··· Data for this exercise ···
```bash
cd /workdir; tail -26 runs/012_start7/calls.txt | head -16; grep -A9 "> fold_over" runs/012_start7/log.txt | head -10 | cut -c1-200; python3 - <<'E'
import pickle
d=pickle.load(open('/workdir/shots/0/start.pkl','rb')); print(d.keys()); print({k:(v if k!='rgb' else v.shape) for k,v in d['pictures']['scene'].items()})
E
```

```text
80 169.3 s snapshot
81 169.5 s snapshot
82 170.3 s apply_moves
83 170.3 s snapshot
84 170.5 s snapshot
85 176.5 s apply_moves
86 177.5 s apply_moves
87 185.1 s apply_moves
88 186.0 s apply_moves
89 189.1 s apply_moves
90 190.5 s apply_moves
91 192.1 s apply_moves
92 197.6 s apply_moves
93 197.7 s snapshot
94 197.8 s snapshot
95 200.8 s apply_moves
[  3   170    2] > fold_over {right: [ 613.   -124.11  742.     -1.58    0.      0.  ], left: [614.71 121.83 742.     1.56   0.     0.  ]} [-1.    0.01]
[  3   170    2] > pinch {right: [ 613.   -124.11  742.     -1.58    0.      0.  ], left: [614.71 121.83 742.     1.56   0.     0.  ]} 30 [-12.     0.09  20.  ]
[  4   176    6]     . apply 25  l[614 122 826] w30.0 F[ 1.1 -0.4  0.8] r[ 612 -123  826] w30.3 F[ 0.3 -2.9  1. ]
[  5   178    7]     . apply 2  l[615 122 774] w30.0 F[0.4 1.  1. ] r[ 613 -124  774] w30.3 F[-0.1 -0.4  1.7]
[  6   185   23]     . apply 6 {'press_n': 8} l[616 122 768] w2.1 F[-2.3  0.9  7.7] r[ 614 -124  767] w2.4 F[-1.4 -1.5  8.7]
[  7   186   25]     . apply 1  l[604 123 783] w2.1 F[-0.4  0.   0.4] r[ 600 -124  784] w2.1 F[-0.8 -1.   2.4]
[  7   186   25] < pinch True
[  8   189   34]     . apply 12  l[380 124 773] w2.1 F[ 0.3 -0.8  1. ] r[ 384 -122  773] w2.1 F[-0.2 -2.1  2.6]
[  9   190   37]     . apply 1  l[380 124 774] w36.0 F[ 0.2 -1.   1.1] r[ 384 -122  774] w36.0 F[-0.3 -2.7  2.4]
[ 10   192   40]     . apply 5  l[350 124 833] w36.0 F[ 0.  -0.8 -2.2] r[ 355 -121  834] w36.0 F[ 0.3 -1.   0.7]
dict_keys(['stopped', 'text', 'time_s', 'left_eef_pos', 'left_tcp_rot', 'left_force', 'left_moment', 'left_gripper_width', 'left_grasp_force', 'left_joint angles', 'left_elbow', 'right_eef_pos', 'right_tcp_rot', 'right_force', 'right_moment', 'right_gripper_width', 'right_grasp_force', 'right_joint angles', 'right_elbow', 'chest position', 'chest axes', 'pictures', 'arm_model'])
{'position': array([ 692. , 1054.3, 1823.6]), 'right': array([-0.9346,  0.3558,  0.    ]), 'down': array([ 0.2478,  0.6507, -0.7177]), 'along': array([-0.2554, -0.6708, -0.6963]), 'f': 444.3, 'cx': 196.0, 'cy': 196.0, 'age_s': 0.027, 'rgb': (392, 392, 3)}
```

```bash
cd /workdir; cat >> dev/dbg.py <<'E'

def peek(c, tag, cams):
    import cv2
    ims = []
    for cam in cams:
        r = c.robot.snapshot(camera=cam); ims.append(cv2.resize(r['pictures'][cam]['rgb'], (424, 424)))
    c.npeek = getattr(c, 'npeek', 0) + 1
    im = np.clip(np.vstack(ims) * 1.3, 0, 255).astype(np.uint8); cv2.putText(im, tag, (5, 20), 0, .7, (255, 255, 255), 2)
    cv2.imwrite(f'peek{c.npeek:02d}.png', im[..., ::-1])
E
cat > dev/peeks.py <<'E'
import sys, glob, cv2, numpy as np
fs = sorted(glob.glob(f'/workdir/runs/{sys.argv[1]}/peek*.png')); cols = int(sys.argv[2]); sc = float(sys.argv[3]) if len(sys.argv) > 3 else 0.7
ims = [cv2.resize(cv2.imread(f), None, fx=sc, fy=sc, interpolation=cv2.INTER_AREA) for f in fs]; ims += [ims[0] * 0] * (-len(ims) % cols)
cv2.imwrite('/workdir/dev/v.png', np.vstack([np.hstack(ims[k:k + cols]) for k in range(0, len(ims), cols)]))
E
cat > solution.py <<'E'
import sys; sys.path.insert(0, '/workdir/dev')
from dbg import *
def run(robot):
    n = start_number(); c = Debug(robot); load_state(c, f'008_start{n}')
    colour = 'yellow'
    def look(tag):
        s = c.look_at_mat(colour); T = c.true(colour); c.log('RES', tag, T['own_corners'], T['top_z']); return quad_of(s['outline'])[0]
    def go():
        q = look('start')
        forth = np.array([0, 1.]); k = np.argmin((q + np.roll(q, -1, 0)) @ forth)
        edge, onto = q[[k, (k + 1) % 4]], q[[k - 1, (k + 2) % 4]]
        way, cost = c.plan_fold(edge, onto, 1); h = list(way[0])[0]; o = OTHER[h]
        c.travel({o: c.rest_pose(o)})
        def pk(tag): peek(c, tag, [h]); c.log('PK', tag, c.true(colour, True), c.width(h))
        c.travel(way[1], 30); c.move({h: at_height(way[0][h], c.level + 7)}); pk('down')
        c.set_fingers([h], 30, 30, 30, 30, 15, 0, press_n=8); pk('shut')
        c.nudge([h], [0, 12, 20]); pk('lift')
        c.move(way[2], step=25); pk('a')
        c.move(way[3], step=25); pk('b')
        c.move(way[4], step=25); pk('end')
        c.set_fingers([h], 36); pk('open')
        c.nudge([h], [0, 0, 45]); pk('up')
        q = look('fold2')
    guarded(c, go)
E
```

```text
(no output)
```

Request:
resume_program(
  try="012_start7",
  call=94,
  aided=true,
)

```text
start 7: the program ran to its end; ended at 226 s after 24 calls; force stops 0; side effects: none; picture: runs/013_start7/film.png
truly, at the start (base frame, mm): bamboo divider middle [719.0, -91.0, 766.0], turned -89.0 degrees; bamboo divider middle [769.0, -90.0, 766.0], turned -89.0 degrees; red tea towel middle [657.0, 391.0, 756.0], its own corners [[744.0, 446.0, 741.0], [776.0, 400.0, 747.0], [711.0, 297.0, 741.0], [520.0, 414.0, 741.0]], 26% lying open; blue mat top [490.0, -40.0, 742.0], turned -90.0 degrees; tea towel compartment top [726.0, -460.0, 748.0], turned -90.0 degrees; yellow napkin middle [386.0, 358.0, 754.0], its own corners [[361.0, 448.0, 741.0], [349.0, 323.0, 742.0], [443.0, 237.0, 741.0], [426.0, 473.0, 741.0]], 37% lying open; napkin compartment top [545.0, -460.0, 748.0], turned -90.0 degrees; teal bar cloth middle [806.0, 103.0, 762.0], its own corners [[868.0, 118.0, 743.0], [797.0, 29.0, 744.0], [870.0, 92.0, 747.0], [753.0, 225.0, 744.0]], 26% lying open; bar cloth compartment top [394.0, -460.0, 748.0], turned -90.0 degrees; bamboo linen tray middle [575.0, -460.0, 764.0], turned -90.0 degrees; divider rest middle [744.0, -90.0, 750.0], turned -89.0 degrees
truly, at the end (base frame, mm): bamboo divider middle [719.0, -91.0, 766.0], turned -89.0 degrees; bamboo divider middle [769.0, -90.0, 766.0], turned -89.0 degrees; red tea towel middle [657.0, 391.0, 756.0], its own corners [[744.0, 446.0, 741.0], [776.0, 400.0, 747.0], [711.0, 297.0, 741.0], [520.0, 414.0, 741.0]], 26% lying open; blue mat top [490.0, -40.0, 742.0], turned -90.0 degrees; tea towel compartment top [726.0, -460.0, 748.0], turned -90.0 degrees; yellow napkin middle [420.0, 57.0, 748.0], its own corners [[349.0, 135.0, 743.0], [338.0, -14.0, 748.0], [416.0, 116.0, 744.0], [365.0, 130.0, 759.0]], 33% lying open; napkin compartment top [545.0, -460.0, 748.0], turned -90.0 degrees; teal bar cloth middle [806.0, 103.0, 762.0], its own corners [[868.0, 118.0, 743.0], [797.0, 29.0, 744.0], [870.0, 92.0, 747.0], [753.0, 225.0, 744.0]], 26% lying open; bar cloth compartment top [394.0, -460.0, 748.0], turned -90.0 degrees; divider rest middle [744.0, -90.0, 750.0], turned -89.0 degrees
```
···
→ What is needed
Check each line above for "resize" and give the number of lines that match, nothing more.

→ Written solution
2